A juíza determinou que seja realizado o Relatório Ambiental Simplificado (RAS) e do Plano de Controle Ambiental (PCA), no prazo de cinco dias.
Derrubou multa
A juíza também analisou uma multa diária de R$ 10 mil, podendo chegar a R$ 100 mil, que havia sido imposta à prefeitura devido a circulação de máquinas no canteiro de obras, mesmo com a determinação judicial que manteve a suspensão do projeto.
“Entendo que restou justificada pela Prefeitura a presença das máquinas no interior do imóvel do antigo Aeroclube, já que tal movimentação não se referiu à obra do PARQUE DA CIDADE, bem como não adentrou no perímetro do terreno onde estão localizados os ninhos das corujas”, decidiu.
Entenda o caso
No último dia 26 de junho, a juíza Érica Virgínia da Silva Pontes, da 6ª Vara da Fazenda Pública de João Pessoa, atendeu pedido do Instituto Protecionista SOS Animais e Plantas e determinou que a prefeitura da suspenda as obras do Parque da Cidade
A entidade apontou riscos para preservação ambiental na área com os serviços, dentre eles o risco com incêndio e extração ilegal de madeira no local e, principalmente, com o aterramento da Laguna que, conforme a decisão, “abriga uma enorme diversidade de fauna e flora”.
A decisão ocorreu no mesmo dia em que o prefeito Cícero Lucena (PP) assinou a ordem de serviço para a segunda etapa da obra, que prevê a requalificação de mais vias do entorno, ciclovias, estacionamento, além da implantação de um túnel que interligará os bairros Aeroclube e Manaíra.
Em julho, a prefeitura de João Pessoa recorreu à Justiça para tentar destravar as obras do Parque da Cidade. Ambientalistas recusaram plano da prefeitura e a Justiça cobrou a apresentação de um estudo de impacto ambiental.
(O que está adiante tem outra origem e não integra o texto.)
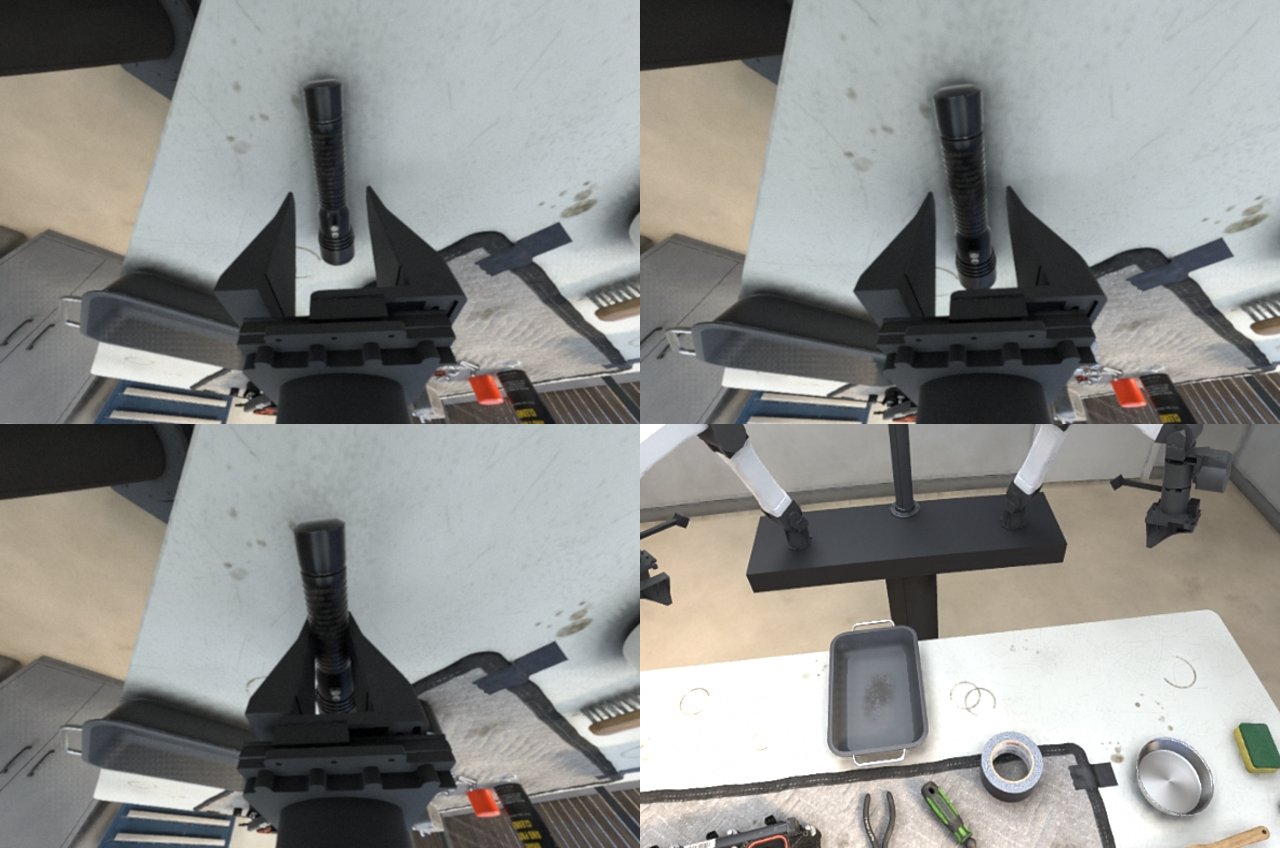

A prefeitura também recorreu ao Tribunal de Justiça, mas o desembargador José Ricardo Porto, decidiu que os fatos alegados pelo Município são insuficientes para uma deliberação, sendo imprescindível a produção de provas, principalmente o estudo de impacto ambiental.
No início de outubro, o Instituto entrou na Justiça, após gravar máquinas circulando no canteiro de obras. A Justiça concedeu prazo para explicação da prefeitura, que recorreu, conseguindo destravar a obra.